こうした歴史がスペインの豚肉文化を豊かにした一面だ、というのは皮肉な気もするけれど、現代に生きる私たちにとっては、ありがたい食文化が残されたというわけだ。なかでも“煮込み料理”は、スペイン中の家庭で、さまざまに親しまれている。つくり方はどれも簡単。食べごたえ満点で、日本人の舌にもなじみやすい。シンプルでほっこりした味わいを堪能しよう。
塩漬けした豚スペアリブの旨味が、とうもろこしやじゃがいもの甘さを引き立てる、素朴でおおらかなご馳走は、スペイン領カナリア諸島の定番料理。

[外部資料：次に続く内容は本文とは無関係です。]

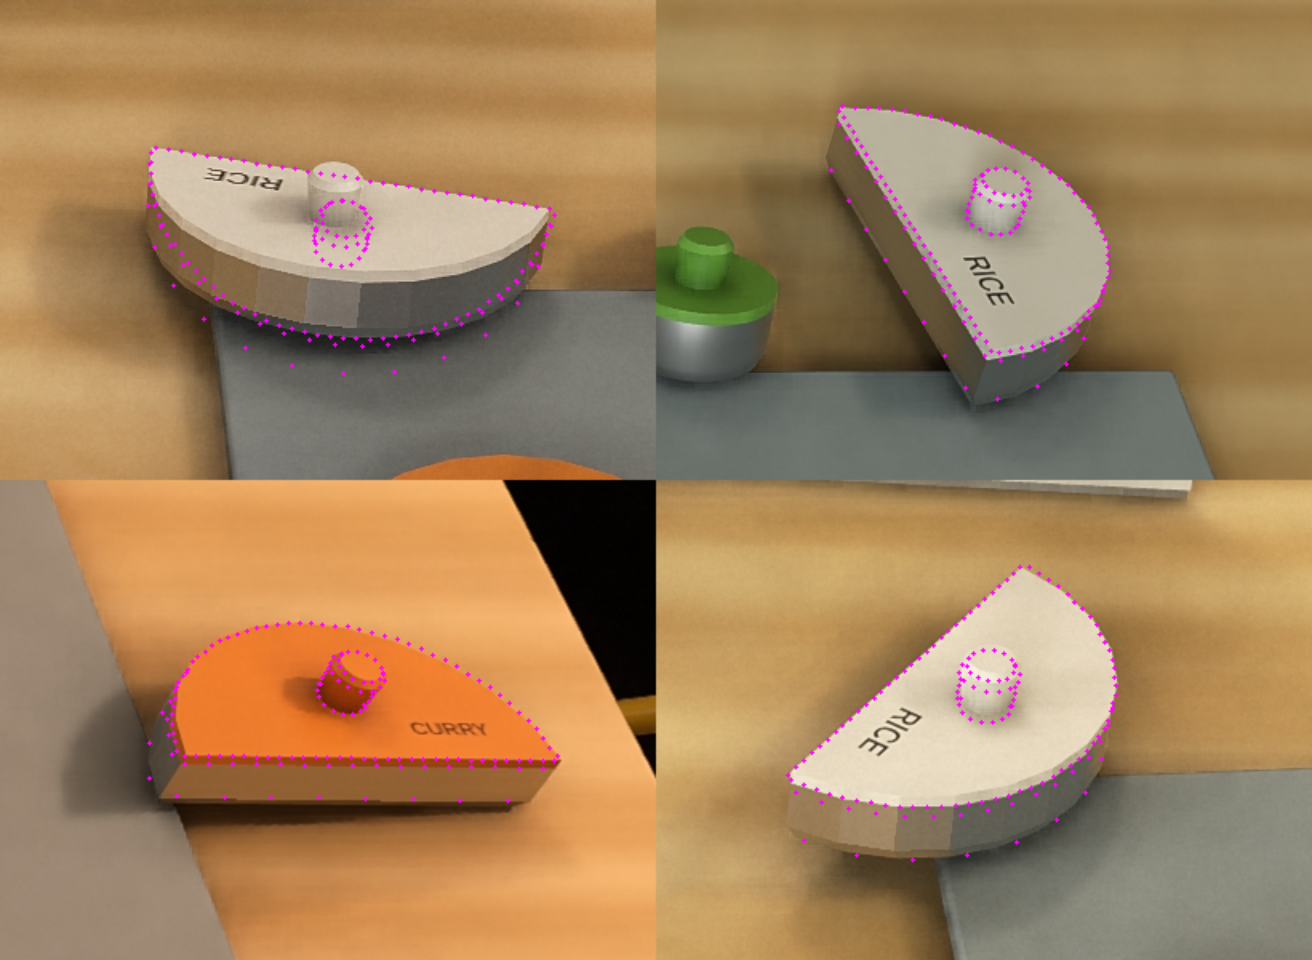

鮮度のよいとうもろこしが出回る“夏こそ食べたくなる煮込み”だ。じっくり煮込んだスペアリブは身離れもよく、しっとり、ホロホロで幸せな気分になる。とうもろこしもじゃがいもも、大胆にゴロッと入れるべし。
新鮮なとうもろこしは、芯からいいだしが出る。今回は使わなかったが、状態がよければ、ひげも一緒に煮込むと、いっそう旨味が増す。その際、ひげをだしこし袋などに入れて使えば、後で取り出しやすい。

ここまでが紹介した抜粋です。